Given their solid economic fundamentals, emerging economies should have a reasonably good chance to weather the current crisis with moderate slowdown. Of particular interest to Hong Kong exporters, abundant business opportunities exist in a number of markets. Holding particular potential are Asian countries with large domestic markets such as India, Indonesia and especially the Chinese mainland.
Also attractive are commodity-exporting nations, including Russia, Brazil and some Middle East countries, which are slated to benefit from sustained commodity prices. Prices of crude oil and other commodities like base and precious materials should slacken from the highs stemming from the outbreak of political unrest in the Middle East and North Africa (MENA), but are still likely to remain firm. Sustained oil and other commodity prices could presage better market prospects for commodity-exporting nations.
Hong Kong firms are also facing significant challenges arising from higher wages in China, as the 12th Five-Year Programme strives to tackle structural problems constraining domestic consumption.
Separately, a strong renminbi against the US dollar in the face of mounting appreciation pressures in the run-up to next year’s US presidential election will translate into even heavier production costs.
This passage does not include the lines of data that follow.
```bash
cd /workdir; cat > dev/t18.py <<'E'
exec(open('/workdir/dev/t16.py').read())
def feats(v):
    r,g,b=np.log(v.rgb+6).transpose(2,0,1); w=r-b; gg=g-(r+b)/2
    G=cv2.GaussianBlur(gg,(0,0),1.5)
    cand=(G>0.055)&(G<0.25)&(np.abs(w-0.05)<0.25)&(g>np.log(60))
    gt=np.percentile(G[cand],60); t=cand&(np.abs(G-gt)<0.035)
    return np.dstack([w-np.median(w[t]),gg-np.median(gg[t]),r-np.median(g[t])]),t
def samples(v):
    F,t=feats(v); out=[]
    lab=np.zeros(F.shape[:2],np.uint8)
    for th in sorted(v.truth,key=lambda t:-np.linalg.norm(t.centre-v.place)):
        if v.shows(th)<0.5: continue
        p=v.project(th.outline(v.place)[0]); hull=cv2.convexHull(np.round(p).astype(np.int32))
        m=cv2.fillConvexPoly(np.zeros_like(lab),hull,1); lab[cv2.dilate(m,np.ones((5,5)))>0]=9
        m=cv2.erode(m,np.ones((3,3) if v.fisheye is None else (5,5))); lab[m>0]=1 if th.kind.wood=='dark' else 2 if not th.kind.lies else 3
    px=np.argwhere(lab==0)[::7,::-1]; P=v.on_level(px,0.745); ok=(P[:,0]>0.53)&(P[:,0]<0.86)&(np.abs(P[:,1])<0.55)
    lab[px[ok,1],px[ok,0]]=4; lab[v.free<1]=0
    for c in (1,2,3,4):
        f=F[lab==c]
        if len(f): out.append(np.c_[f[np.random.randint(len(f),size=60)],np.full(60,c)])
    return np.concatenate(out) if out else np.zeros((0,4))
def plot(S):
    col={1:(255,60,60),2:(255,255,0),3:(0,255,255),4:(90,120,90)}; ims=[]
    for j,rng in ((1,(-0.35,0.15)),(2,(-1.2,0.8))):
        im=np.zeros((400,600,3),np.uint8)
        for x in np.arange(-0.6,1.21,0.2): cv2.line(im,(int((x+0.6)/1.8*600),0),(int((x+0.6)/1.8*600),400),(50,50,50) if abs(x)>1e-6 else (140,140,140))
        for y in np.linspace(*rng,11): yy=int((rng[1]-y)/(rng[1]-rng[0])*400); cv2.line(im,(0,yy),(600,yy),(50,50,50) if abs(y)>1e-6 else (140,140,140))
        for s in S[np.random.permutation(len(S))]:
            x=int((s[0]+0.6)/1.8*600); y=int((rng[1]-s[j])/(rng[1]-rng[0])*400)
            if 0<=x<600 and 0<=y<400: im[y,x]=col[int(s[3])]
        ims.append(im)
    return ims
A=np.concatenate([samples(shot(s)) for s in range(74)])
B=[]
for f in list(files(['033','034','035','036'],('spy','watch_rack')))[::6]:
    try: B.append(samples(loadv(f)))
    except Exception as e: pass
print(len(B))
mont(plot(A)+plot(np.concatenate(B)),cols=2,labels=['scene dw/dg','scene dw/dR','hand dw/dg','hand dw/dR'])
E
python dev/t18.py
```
Some firms may also face persistent borrowing costs amid the uncertain external environment. But most Hong Kong companies are not able to fully transfer the higher costs to customers for fear of losing business.
Leaner and Meaner
To some extent, the upward price pressure on Hong Kong exports is expected to persist in 2012. While consumer frugality in overseas markets will translate into downward price pressure on Hong Kong exports, the juxtaposition of skyrocketing labour costs on the Chinese mainland, the unremitting revaluation of the renminbi in tandem with still-high prices of crude oil and other commodities, will exert even sturdier upward pressure on input costs.
As a result, the unit values of Hong Kong exports should continue to rise, although such increases will be unlikely to offset escalating input costs completely, eroding exporters’ profit margins.
Despite higher unit values, Hong Kong exports are expected to show only marginal growth next year. Renewed downturn of the global economy, alongside the attendant sluggishness in overseas demand, will depress the expansion of Hong Kong exports.
The HKTDC forecasts Hong Kong’s total exports to increase by one per cent in value, but fall by three per cent in volume. Re-exports, which account for the bulk of Hong Kong’s exports, are also expected to grow by one per cent in value but drop by three per cent in volume. Domestic exports are likely to contract by 15 per cent in nominal terms and 19 per cent in real terms.